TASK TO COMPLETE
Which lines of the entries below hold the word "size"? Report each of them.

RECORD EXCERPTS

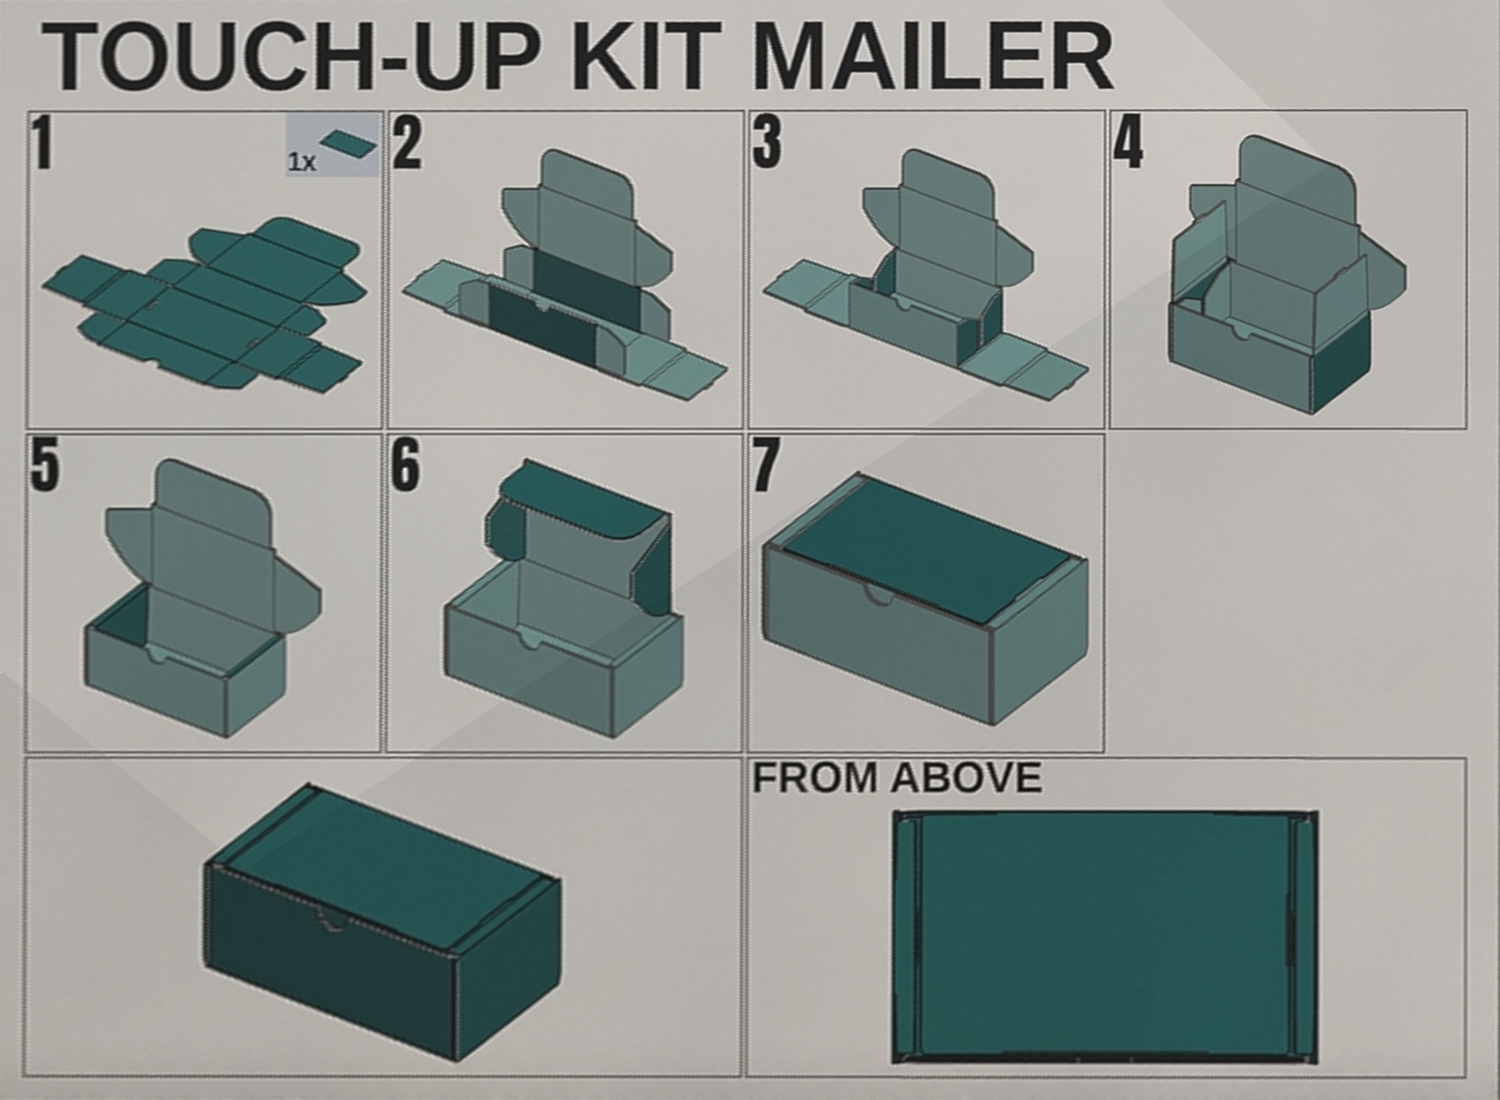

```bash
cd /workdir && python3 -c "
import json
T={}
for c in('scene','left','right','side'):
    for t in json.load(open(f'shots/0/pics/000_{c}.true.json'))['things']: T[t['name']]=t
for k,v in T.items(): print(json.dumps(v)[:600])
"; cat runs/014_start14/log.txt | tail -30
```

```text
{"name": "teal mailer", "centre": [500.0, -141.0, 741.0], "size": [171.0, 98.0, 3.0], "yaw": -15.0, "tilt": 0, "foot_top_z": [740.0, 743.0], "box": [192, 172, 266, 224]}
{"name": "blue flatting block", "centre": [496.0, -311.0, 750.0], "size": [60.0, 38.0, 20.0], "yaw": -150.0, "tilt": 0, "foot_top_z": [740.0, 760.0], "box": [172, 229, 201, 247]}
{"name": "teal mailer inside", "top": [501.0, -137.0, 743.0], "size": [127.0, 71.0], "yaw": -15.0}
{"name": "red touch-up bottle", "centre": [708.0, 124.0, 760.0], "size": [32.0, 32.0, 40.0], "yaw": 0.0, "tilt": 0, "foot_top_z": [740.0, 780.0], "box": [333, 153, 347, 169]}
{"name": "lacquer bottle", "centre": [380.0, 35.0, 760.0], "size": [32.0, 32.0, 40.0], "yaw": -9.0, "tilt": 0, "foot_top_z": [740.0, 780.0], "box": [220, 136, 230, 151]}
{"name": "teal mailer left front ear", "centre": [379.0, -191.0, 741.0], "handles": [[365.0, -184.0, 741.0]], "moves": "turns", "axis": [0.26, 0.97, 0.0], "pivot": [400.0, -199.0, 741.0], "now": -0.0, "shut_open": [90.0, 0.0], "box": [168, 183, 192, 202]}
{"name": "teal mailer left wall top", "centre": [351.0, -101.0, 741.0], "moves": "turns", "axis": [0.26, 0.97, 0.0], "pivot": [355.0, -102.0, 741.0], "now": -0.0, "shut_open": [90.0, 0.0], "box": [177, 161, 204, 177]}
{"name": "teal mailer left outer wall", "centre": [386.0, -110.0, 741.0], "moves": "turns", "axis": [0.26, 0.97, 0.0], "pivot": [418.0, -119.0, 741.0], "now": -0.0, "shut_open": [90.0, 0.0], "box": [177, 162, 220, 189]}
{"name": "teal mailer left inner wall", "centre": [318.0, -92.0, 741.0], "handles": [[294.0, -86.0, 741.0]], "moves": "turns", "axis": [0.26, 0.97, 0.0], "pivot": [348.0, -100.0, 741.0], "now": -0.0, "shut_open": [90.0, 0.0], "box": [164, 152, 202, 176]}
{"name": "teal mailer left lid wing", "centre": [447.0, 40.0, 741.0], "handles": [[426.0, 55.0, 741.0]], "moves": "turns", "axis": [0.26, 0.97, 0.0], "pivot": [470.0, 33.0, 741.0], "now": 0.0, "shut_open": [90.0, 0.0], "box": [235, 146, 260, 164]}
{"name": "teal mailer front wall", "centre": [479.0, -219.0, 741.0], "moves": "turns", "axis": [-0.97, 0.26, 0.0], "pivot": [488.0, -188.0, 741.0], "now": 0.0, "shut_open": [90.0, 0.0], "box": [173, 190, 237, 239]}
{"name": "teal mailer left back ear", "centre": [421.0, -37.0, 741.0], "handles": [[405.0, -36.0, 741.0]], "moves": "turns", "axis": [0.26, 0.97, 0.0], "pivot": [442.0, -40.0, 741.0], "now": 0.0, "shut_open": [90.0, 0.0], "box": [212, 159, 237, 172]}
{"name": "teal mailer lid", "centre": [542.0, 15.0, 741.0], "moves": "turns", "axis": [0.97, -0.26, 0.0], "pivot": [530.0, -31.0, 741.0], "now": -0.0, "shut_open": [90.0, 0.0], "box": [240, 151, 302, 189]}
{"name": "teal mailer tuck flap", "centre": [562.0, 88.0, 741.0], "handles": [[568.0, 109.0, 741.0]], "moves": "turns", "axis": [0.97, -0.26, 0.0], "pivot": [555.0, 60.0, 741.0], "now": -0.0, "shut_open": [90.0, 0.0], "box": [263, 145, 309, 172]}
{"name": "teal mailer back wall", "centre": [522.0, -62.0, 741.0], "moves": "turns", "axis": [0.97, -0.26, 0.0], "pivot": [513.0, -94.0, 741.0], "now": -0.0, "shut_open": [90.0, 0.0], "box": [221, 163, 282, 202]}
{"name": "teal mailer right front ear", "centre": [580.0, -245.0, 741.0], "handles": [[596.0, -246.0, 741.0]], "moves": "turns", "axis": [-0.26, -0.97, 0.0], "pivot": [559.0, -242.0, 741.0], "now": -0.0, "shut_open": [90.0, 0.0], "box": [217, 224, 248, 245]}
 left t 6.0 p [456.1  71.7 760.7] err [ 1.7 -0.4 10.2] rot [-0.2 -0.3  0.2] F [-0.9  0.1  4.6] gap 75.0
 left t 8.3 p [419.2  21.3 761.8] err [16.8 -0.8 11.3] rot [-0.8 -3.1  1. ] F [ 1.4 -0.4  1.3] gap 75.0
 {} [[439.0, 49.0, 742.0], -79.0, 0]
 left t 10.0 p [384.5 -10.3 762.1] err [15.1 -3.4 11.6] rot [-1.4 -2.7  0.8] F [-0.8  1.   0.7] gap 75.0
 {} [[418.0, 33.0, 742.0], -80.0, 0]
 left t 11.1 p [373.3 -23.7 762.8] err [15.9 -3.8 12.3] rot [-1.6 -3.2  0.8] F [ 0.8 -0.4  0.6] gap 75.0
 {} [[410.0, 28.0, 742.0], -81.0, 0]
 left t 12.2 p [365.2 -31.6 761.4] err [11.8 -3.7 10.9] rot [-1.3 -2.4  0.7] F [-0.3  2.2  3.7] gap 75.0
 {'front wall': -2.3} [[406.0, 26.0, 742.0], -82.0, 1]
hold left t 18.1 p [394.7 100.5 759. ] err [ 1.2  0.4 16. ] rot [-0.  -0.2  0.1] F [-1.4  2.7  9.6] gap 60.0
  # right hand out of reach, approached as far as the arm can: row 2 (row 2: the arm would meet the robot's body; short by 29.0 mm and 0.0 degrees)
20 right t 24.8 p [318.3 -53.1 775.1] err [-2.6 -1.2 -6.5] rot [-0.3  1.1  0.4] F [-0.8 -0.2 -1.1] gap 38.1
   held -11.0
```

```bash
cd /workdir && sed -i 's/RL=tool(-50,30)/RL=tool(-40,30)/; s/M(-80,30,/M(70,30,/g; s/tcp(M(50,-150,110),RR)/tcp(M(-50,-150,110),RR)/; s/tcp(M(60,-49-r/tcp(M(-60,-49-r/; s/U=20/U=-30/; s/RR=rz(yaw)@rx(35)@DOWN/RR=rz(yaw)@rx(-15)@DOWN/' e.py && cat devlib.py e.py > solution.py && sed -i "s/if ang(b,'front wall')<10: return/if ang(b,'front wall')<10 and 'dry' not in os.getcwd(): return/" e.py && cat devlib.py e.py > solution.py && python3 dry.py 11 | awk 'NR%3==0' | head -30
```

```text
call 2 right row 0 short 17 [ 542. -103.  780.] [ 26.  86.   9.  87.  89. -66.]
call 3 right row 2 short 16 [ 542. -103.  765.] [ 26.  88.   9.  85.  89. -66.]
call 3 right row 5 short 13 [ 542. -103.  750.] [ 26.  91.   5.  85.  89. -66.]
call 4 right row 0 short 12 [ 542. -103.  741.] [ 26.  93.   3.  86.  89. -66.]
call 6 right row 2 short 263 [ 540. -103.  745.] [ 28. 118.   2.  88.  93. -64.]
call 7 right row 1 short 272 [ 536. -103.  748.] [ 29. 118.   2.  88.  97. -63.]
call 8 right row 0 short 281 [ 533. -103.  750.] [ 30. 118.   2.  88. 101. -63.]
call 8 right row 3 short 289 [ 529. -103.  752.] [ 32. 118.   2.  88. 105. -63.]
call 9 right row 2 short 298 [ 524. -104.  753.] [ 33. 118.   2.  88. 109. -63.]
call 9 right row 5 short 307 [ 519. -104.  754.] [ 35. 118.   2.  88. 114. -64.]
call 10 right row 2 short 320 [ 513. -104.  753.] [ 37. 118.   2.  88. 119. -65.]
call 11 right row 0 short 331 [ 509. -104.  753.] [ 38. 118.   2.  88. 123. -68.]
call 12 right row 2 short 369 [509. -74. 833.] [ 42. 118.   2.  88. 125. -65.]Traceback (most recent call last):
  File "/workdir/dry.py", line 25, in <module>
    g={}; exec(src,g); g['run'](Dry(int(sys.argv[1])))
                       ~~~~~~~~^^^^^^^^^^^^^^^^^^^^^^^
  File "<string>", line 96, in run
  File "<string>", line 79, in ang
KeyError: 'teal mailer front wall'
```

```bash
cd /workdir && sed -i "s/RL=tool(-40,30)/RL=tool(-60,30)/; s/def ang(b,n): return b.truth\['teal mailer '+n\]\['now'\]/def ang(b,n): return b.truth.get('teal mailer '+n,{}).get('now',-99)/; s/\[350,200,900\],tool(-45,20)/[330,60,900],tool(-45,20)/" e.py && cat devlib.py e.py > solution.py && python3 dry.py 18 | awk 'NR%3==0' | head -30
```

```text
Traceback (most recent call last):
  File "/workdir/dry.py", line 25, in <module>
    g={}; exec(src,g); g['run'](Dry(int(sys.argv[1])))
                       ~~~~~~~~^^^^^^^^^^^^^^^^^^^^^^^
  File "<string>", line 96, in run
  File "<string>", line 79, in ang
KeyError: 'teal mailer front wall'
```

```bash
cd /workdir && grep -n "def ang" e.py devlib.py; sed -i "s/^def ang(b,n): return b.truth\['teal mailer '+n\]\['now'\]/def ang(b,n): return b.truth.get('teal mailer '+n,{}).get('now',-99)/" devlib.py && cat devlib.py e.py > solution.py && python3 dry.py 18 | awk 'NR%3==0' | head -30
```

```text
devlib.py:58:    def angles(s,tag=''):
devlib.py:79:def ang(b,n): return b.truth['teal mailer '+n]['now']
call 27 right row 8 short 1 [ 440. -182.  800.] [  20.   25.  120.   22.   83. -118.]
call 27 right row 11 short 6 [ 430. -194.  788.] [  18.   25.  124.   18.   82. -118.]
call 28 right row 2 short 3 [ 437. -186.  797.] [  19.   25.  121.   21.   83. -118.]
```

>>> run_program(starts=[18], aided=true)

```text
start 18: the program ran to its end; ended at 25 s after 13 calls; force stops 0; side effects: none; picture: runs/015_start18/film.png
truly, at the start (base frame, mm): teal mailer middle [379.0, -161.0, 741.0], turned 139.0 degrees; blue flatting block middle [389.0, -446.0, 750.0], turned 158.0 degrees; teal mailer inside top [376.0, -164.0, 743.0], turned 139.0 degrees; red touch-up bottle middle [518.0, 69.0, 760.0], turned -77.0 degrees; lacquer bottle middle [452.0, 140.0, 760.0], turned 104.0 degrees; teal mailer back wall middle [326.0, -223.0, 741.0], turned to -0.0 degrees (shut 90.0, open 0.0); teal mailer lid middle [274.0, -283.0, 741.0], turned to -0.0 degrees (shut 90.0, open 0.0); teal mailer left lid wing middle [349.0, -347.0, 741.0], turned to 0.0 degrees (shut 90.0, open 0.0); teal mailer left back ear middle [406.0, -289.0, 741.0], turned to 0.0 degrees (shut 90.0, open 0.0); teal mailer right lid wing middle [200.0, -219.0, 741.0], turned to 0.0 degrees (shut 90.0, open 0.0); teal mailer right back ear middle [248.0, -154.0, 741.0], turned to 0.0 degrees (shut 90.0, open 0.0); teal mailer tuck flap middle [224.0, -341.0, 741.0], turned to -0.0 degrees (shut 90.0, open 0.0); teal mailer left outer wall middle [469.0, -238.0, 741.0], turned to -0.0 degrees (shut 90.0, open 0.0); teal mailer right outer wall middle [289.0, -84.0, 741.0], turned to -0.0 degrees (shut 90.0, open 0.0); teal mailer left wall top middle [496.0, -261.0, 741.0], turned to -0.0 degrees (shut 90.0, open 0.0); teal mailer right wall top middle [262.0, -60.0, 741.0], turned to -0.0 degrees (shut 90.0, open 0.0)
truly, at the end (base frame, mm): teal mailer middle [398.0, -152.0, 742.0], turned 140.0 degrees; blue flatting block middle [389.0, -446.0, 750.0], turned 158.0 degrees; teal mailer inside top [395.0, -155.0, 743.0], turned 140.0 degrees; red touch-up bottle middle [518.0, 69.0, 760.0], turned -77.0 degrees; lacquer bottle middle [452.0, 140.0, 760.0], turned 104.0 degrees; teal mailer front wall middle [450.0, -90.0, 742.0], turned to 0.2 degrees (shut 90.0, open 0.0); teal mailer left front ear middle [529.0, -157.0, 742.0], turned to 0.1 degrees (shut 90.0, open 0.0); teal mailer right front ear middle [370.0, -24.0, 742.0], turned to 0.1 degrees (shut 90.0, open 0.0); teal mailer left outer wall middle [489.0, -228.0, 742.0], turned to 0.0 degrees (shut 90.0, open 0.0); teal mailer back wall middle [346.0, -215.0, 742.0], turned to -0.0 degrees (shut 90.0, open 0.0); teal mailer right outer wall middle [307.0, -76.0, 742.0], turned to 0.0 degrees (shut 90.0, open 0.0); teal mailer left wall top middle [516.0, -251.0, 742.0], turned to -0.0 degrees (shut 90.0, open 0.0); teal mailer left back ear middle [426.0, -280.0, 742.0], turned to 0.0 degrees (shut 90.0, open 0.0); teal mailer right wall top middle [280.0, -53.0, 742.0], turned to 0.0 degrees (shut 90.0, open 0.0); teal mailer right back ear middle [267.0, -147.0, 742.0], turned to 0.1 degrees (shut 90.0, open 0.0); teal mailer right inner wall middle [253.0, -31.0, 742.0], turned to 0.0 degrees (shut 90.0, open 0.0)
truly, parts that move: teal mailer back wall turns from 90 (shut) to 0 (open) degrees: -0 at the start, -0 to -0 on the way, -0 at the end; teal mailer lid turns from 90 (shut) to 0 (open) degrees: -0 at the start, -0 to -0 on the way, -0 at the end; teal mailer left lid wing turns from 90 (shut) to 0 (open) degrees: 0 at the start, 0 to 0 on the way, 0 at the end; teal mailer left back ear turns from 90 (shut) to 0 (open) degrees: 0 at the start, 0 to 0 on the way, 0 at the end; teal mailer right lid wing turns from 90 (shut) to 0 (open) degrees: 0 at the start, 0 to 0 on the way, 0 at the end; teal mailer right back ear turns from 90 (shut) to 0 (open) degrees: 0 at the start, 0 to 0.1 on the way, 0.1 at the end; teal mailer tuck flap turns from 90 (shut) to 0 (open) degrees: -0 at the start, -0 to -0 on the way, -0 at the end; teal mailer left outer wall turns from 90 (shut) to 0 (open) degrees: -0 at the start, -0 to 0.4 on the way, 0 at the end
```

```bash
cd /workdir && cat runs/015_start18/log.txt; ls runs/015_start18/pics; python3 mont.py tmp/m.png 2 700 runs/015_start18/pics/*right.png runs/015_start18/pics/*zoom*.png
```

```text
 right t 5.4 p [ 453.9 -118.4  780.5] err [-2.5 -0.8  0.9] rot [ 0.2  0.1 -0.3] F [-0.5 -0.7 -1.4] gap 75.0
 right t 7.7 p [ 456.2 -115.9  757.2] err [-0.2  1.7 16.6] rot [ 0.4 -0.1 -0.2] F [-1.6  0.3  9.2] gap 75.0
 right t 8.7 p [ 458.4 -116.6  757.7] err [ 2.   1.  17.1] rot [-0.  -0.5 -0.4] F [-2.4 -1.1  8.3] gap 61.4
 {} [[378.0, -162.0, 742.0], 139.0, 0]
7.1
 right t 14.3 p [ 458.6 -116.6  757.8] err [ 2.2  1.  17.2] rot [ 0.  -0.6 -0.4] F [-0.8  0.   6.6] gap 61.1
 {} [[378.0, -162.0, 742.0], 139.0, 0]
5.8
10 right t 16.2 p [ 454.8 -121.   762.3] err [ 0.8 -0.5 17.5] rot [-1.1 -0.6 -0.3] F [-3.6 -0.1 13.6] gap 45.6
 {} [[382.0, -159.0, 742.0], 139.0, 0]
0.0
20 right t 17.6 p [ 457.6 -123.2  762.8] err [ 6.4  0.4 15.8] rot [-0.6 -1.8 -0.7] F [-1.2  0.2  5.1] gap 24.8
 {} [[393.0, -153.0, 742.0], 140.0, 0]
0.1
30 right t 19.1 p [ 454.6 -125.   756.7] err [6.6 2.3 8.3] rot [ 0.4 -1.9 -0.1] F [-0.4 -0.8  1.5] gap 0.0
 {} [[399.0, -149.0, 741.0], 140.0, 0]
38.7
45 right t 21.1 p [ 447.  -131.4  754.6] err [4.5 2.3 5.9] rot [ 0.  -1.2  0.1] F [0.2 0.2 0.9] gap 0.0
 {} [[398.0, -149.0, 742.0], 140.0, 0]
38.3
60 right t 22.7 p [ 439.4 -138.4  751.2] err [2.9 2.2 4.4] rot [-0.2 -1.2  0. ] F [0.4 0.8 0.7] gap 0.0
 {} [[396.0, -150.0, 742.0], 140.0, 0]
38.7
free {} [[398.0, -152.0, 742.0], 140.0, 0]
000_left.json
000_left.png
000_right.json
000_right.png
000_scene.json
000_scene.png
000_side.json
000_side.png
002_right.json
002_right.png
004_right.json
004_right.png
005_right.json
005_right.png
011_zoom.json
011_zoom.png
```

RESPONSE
{"name": "teal mailer", "centre": [500.0, -141.0, 741.0], "size": [171.0, 98.0, 3.0], "yaw": -15.0, "tilt": 0, "foot_top_z": [740.0, 743.0], "box": [192, 172, 266, 224]}
{"name": "blue flatting block", "centre": [496.0, -311.0, 750.0], "size": [60.0, 38.0, 20.0], "yaw": -150.0, "tilt": 0, "foot_top_z": [740.0, 760.0], "box": [172, 229, 201, 247]}
{"name": "teal mailer inside", "top": [501.0, -137.0, 743.0], "size": [127.0, 71.0], "yaw": -15.0}
{"name": "red touch-up bottle", "centre": [708.0, 124.0, 760.0], "size": [32.0, 32.0, 40.0], "yaw": 0.0, "tilt": 0, "foot_top_z": [740.0, 780.0], "box": [333, 153, 347, 169]}
{"name": "lacquer bottle", "centre": [380.0, 35.0, 760.0], "size": [32.0, 32.0, 40.0], "yaw": -9.0, "tilt": 0, "foot_top_z": [740.0, 780.0], "box": [220, 136, 230, 151]}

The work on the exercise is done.